Commodities

Oil Rises on Demand Optimism and Gasoline Strength, Reports Reuters

By Laura Sanicola

Oil prices climbed on Monday, driven by optimism regarding a recovery in demand in China following encouraging signs of decreasing coronavirus cases in the areas most affected by the pandemic.

Futures for July delivery increased by $2.69, settling at $114.24 per barrel, a gain of 2.4%. Meanwhile, U.S. West Texas Intermediate (WTI) crude rose $3.71, or 3.4%, to $114.20 per barrel.

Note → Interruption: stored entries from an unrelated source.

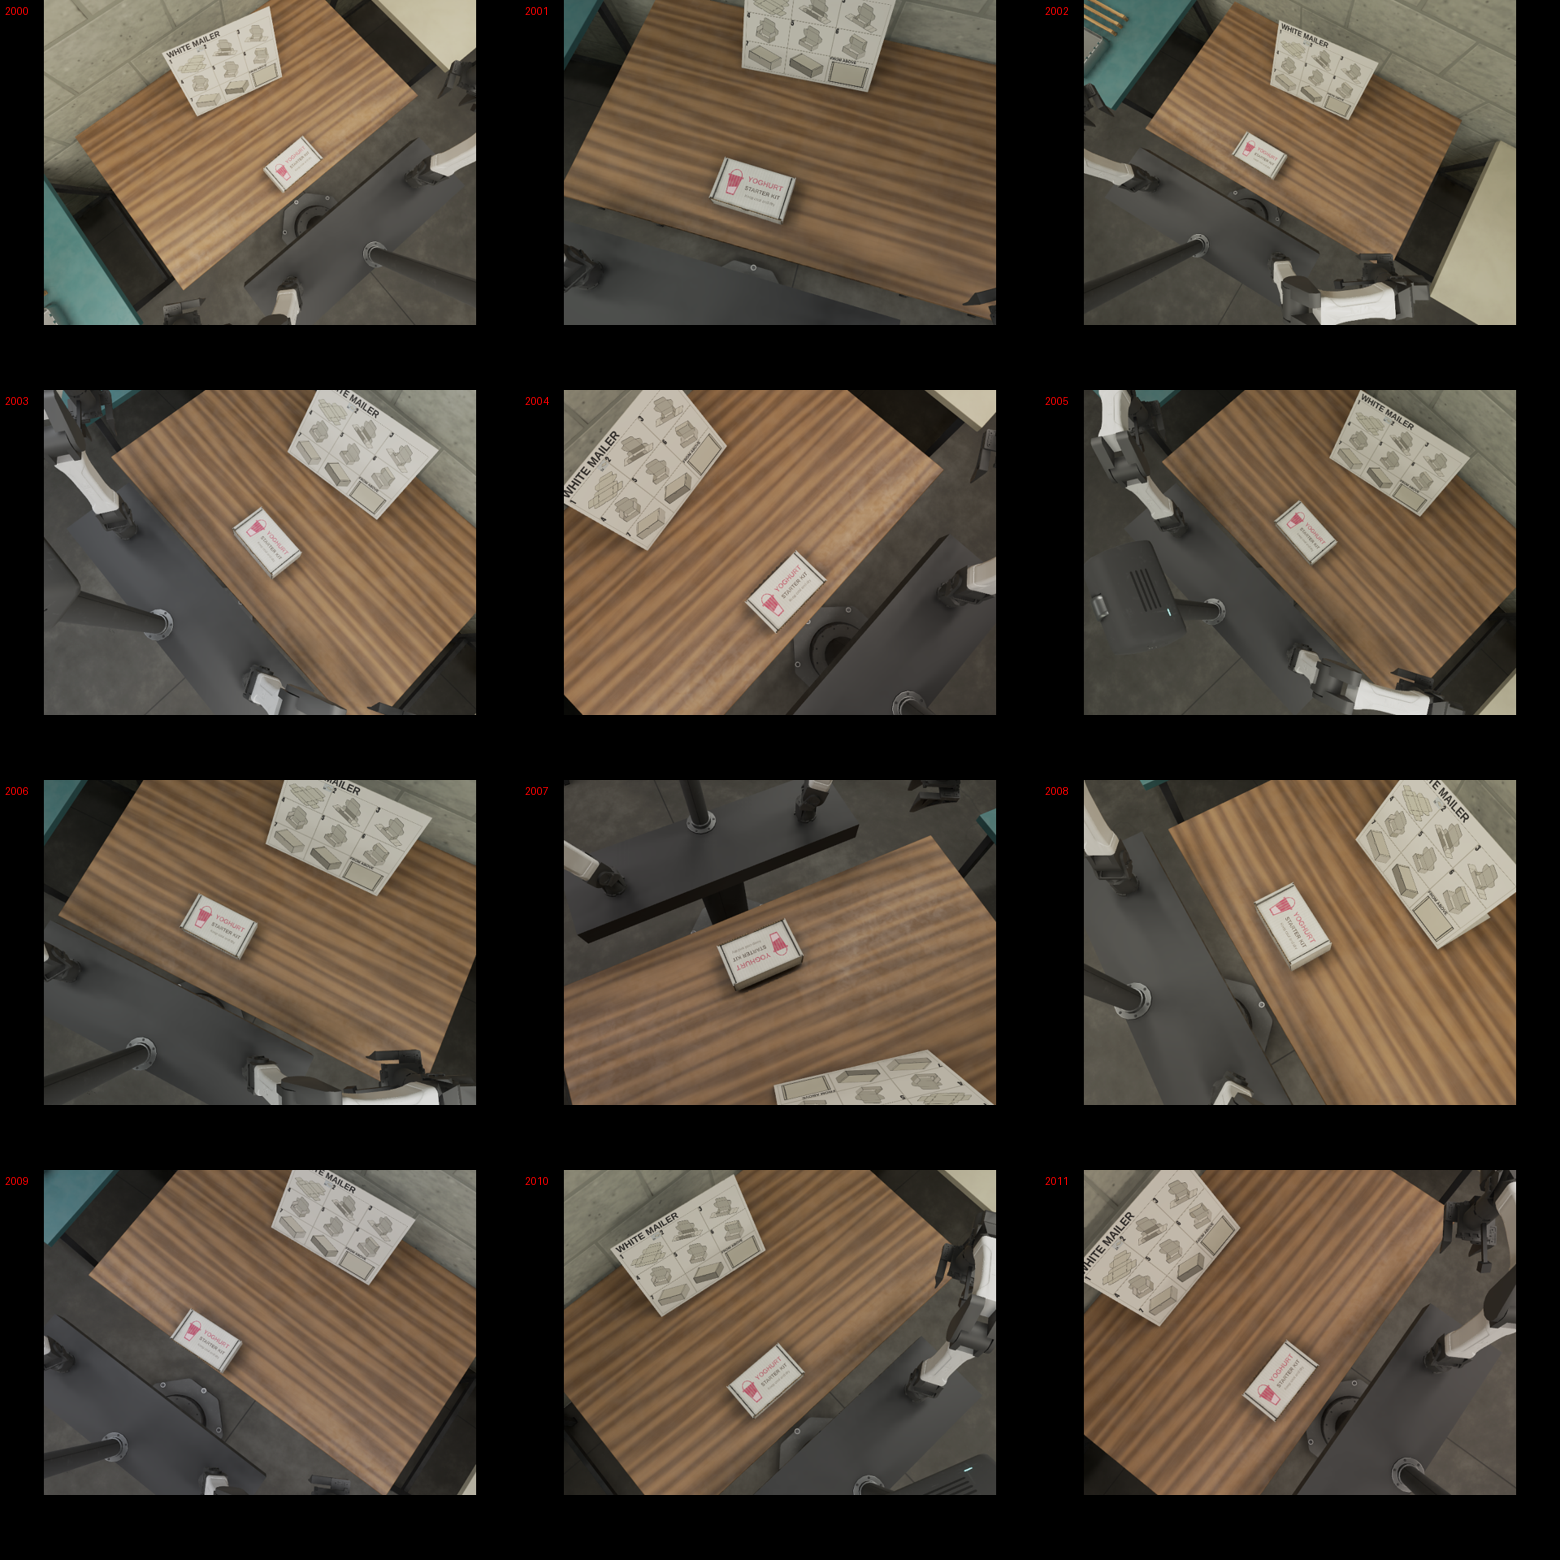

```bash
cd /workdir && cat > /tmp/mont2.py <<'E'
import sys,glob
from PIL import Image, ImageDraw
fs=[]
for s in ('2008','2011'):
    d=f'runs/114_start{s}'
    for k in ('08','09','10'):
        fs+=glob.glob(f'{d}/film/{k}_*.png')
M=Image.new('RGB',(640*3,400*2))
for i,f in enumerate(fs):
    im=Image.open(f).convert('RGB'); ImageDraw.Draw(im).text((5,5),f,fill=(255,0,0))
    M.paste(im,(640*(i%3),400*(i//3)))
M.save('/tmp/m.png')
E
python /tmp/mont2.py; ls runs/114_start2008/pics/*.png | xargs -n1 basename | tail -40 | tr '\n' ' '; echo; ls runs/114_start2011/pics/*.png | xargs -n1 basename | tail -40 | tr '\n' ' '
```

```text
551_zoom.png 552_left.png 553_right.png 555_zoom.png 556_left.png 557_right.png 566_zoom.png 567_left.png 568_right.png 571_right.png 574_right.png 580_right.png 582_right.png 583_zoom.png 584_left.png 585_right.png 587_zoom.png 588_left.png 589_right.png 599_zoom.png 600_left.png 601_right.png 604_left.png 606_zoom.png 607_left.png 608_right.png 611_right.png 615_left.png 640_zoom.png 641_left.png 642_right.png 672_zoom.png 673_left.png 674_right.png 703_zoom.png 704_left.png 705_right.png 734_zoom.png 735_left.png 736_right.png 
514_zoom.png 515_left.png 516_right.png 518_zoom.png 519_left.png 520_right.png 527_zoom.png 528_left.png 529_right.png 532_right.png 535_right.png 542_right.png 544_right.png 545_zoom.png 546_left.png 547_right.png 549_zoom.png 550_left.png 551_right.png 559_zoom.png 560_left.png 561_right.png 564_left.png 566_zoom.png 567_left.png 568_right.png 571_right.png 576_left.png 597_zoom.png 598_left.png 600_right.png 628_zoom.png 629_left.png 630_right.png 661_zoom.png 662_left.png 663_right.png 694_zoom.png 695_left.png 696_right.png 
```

Shanghai officials announced plans to reopen broadly and allow the city’s 25 million residents to return to normal life starting June 1, as 15 of its 16 districts reported no COVID-19 cases outside of quarantine areas.

Nonetheless, approximately 46 cities in China remain under lockdown, impacting shopping, manufacturing output, and energy consumption.

"We are seeing numerous signals that demand will start to return in that region, supporting higher prices," noted Bob Yawger, director of energy futures at Mizuho.

Amid an unexpected sharp decline in industrial output in April, China processed 11% less crude oil, marking the lowest daily throughput since March 2020.

U.S. gasoline futures reached an all-time high once again on Monday, driven by declining stockpiles that intensified supply concerns. According to data from the U.S. Department of Energy, stockpiles in the Strategic Petroleum Reserve dropped to 538 million barrels, the lowest level since 1987.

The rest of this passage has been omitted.